I’m just using common sense, and an understanding of human nature. I cannot imagine that anyone in the Trump admin wants nuclear weapons to remain in the hands of the crazy man in North Korea.
I simply cannot imagine that anyone would want to sabotage these talks to allow Kim to maintain a nuclear arsenal and threaten the region.
Yet many first world nations have a socialist form of healthcare or a welfare state and they are flourishing. The UK has a national health service yet it is also a capitalist society.
But to go back to your original comment - Why do you continue to put socialism and communism together? They are not the same.
the king of all sports leagues in our country (by a long shot) is the NFL. it’s about as socialist as you can get (revenue sharing, the weak teams get to draft first, collective bargaining, unions, etc). it’s THE perfect setup for that industry and why they leapfrogged baseball so easily (and baseball is more capitalistic since the rich teams have major advantages).

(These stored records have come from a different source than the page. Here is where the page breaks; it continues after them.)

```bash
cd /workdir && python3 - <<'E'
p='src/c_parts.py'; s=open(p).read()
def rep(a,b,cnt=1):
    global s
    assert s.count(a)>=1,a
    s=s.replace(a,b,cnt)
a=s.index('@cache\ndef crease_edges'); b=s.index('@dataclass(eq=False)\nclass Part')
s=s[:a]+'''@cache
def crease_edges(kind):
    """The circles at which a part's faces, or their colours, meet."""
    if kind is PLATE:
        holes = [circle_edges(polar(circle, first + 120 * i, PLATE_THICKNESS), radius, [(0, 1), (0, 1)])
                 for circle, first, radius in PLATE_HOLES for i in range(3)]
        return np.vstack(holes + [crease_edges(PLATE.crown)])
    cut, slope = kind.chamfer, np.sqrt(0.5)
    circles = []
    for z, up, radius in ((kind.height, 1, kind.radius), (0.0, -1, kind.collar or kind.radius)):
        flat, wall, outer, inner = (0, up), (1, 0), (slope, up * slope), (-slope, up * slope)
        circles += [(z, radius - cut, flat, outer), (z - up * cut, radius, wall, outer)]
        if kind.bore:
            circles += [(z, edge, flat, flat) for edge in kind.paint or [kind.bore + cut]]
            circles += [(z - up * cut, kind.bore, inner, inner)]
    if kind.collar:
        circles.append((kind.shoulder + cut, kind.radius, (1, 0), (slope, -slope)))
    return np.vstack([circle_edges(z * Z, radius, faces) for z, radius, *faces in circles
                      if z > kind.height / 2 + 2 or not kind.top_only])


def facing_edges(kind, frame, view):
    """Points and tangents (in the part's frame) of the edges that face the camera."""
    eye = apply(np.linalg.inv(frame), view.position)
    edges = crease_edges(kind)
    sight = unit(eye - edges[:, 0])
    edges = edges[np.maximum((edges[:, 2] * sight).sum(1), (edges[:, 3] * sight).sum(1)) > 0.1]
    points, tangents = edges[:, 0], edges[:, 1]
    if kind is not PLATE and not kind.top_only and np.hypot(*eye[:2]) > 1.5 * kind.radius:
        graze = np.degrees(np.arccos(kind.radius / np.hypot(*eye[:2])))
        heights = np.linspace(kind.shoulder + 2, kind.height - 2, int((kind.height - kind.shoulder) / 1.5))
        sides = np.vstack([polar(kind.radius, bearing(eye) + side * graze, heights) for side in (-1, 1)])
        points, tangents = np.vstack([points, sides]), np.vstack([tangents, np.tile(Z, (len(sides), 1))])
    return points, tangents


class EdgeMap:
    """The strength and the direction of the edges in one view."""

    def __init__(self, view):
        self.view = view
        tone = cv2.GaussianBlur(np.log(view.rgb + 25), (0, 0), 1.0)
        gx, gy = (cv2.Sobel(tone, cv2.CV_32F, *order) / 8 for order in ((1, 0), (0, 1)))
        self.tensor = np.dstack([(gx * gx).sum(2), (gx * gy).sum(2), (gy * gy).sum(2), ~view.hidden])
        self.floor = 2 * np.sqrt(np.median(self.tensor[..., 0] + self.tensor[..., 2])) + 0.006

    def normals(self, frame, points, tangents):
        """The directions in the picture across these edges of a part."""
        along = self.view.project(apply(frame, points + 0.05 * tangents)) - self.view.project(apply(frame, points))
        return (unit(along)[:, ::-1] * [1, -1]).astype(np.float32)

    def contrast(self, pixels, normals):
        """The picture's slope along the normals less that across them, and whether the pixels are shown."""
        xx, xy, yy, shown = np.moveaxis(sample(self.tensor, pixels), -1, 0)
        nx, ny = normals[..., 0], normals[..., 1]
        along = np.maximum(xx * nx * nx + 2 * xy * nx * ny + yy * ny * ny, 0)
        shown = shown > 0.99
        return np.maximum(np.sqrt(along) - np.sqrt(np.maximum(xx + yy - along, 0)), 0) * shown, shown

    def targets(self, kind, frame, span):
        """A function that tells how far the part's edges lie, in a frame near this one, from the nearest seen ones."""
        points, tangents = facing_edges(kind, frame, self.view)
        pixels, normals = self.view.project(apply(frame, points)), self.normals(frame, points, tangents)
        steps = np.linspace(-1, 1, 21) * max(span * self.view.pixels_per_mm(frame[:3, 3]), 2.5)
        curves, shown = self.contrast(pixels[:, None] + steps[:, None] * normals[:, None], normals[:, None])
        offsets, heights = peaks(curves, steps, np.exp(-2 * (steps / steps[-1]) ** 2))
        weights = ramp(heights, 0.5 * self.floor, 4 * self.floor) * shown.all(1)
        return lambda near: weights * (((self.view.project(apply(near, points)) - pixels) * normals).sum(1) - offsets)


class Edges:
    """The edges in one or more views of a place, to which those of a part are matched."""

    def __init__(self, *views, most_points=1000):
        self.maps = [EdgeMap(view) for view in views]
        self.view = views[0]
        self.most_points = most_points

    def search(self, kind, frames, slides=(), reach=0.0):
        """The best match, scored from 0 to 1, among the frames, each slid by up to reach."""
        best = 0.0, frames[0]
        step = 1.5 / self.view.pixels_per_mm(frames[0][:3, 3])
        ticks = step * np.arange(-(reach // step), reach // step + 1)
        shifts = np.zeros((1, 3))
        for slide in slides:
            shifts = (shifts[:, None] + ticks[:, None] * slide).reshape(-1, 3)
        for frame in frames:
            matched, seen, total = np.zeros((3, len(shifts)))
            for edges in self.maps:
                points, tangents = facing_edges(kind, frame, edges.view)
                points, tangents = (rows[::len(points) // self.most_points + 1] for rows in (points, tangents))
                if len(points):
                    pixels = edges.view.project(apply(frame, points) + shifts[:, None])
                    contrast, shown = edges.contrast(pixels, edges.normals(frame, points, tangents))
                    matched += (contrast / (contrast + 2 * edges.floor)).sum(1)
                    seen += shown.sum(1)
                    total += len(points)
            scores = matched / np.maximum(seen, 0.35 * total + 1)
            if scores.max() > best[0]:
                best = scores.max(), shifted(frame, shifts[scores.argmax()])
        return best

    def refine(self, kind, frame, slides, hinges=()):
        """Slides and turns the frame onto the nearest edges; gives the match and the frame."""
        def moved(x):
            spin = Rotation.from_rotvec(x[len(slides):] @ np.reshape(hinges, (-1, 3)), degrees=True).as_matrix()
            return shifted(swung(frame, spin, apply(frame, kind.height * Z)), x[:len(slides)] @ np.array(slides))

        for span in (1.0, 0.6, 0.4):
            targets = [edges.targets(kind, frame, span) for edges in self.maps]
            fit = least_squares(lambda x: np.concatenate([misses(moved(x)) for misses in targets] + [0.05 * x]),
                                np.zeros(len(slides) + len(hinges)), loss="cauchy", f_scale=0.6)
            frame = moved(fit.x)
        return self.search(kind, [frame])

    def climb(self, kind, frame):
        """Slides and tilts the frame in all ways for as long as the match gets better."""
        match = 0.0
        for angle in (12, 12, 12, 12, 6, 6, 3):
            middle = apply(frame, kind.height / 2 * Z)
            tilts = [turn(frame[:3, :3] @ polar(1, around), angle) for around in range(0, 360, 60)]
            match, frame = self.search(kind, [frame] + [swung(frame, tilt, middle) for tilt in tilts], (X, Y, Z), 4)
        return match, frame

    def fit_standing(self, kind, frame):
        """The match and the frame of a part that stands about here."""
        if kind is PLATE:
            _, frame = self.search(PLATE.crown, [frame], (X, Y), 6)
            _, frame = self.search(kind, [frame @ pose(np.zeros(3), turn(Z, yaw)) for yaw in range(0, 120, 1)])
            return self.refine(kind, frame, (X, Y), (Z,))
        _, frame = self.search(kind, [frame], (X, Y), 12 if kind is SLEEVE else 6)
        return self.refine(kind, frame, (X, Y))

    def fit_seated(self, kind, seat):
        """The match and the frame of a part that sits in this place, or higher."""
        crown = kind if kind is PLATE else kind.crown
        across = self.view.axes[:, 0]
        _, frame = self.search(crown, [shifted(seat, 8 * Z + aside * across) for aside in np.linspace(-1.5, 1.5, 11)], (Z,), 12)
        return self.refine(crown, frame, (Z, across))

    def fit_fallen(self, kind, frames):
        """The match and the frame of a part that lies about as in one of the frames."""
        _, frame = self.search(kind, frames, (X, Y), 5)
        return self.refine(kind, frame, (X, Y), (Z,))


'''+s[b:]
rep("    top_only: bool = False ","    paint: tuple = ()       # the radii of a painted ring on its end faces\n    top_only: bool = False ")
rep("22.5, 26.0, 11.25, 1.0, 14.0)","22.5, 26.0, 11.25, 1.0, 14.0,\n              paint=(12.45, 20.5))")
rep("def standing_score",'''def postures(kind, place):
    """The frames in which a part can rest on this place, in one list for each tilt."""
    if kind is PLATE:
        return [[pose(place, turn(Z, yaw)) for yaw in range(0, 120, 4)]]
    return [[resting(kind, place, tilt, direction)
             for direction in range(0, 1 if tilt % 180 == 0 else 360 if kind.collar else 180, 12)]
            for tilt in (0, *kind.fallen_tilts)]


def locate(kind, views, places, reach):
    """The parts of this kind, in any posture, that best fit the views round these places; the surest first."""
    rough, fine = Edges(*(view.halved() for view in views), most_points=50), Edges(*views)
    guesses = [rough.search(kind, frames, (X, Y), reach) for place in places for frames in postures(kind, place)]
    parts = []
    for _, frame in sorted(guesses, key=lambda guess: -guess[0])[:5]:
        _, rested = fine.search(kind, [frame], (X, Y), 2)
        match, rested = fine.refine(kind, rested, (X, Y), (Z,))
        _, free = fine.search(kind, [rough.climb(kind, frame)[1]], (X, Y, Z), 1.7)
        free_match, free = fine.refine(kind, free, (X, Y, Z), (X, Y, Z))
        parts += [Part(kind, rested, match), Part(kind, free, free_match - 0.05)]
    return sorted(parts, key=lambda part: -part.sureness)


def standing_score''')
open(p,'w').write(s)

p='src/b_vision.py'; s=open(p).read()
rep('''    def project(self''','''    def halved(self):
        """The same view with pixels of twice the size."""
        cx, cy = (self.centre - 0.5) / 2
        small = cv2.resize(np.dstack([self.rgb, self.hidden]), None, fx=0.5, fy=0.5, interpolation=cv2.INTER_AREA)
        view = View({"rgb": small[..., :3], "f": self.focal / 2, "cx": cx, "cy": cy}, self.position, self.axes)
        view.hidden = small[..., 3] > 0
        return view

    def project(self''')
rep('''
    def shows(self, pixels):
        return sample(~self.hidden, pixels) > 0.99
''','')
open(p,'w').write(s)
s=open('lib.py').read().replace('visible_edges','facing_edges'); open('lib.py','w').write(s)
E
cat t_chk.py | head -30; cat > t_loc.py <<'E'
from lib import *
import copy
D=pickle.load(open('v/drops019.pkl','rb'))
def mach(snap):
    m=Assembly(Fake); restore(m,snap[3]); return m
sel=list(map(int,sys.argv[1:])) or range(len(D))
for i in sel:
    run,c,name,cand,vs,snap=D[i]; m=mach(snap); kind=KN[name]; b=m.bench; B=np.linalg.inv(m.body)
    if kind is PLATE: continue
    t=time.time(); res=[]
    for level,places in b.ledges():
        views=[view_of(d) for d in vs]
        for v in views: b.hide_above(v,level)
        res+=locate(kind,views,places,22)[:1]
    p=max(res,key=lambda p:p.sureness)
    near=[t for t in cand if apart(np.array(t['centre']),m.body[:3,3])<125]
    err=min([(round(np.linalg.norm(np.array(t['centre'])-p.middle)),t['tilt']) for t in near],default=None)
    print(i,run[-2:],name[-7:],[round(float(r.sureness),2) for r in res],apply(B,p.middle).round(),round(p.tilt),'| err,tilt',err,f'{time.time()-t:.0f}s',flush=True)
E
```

so, in football, we get the excitement of never knowing who is gonna be challenging/great from year to year and in baseball the Yankees, Red Sox and Cardinals pretty much stay near or at the top.
What did Obama do to earn his Nobel Prize? and how far was that into his presidency? It was like the Democrats knew what he was going to do, and rewarded him for it ahead of time! lol. I find it fascinating that you chose Keyser soze as a screen name to me.
here is what Wikipedia says about him; Keyser Söze (/ˈkaɪzər ˈsoʊzeɪ/ KY-zər SOH-zay) is a fictional character and the main antagonist in the 1995 film The Usual Suspects, written by Christopher McQuarrie and directed by Bryan Singer. According to petty con artist Roger “Verbal” Kint (Kevin Spacey), Söze is a crime lord whose ruthlessness and influence have acquired a legendary, even mythical, status among police and criminals alike. Further events in the story make these accounts unreliable, and, in a twist ending, a police sketch identifies Kint and Söze as one and the same. The character was inspired by real life murderer John List and the spy thriller No Way Out, which featured a shadowy KGB mole.
So basically he was a very evil man. So I’m very curious what relation you would feel with him to make you make such a screen name? Especially since Kevin Spacey played that role, but also played the role in American Beauty. Which the main party of that movie was about an old man taking advantage of a young naive underaged girl. Is there possibly any relations between your morality and the morality of what your persona portrays to really be?